Miles Davis was one of the most important figures of the 20th century, a master of reinvention who changed the face of music many times over. And he is once again in the spotlight
He’s been called one of the most important figures of the 20th century, a master of reinvention who changed the face of music many times over. Now the impact and legacy of jazz trumpeter and band leader Miles Davis is once again in the spotlight. To mark a century since his birth there have been worldwide tributes to the icon including a major retrospective on the BBC.
But the musician, who would famously turn his back on his audience as he played, was marked by volatility and addiction as well as genius. Music journalist Kate Molleson explains: “Miles Davis remains massively relevant here in 2026; he’s the story of the evolution of Black music in America. He was constantly evolving and always pushing himself to be part of something new – from Prince to Stevie Wonder and Jimmi Hendrix – and his influence can still be heard today. He was radical and progressive with an unquenchable thirst for new styles. I am a huge fan of his music. As a man though? He was a gnarly character. It’s often really hard to like him.”
Miles Dewey Davis was born in 1926 in Illinois, USA, to an affluent family. His father was a dentist and his mother a music teacher. He got his first trumpet as a birthday gift and began taking lessons, saying, in his 1989 autobiography: “By the age of 12, music had become the most important thing in my life”.
By his teens, he was entering competitions and performing in local bands. But his big break came in 1944, when the Billy Eckstine Orchestra – complete with jazz legends Charlie Parker and Dizzy Gillespie – visited St Louis, where his family was now based.
The band was a trumpeter down, so invited Miles – who had his instrument with him – to join them on stage. His career was born. By now a dad with one daughter, he moved to New York in 1944 to study at the famous Julliard School of Music, but often skipped classes, preferring to hang out in clubs and learn from the likes of Parker and Gillespie.
US music critic, author and jazz historian Nat Chenin says Miles later compared watching his heroes to being a child, reaching out to a white hot flame on the stove, saying: “He recalled feeling the intensity of the heat – it shot through his body.” But Kate, who presents Composer of the Week on Radio 3, says Miles didn’t necessarily like the word jazz.

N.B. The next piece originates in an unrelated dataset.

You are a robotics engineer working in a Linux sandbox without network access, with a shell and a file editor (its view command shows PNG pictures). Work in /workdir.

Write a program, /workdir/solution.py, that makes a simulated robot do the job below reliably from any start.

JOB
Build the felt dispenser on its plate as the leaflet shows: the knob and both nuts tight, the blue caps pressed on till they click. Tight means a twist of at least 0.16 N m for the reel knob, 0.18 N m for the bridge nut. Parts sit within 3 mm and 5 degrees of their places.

She says: “Not because he was against it, but he didn’t want to be pigeonholed or confined to one style just because he was Black or played certain instruments.”
Success came swiftly and he toured extensively with his own band, opening for Count Basie, performing with Billie Holiday and signing a record deal. But success also brought exposure to drugs and he spiralled into heroin use, and the degradation that went with it. Kate explains: “He was still in his twenties but this is a very dark period. He would pawn his belongings and play on borrowed trumpets. We can’t skirt over any of this. It’s worth saying there is a much bigger conversation to be had about why heroin was so prevalent in the jazz community in the 1940s and 50s; it was an easy target – that has a lot to do with the socioeconomic conditions of that community.”
Kate is also clear how Miles’ experience of racism informed both his work and his personality. She explains: ”There’s no question that racism was something that shaped his identity and his way of seeing the world. He would be stopped as he drove along because he was a Black man behind the wheel of an expensive car.
“He would be asked by workmen at his house – an impressive multi-story home in Manhattan – who owned the property because in their eyes it couldn’t possibly be a Black guy. And then there was the time he was arrested when he was helping a white woman into a cab – that was suspect. The irony was it was outside a jazz club he was playing at – his name was literally in lights above his head.”
Miles himself later recalled the taxi incident “changed my whole life and whole attitude again, made me feel bitter and cynical again.” By the mid ‘50s Miles had cleaned up his act – although drug use would continue to impact his life for years to come. He’d refined his personal sound and began to attract critical praise. The Miles Davis Quintet was formed.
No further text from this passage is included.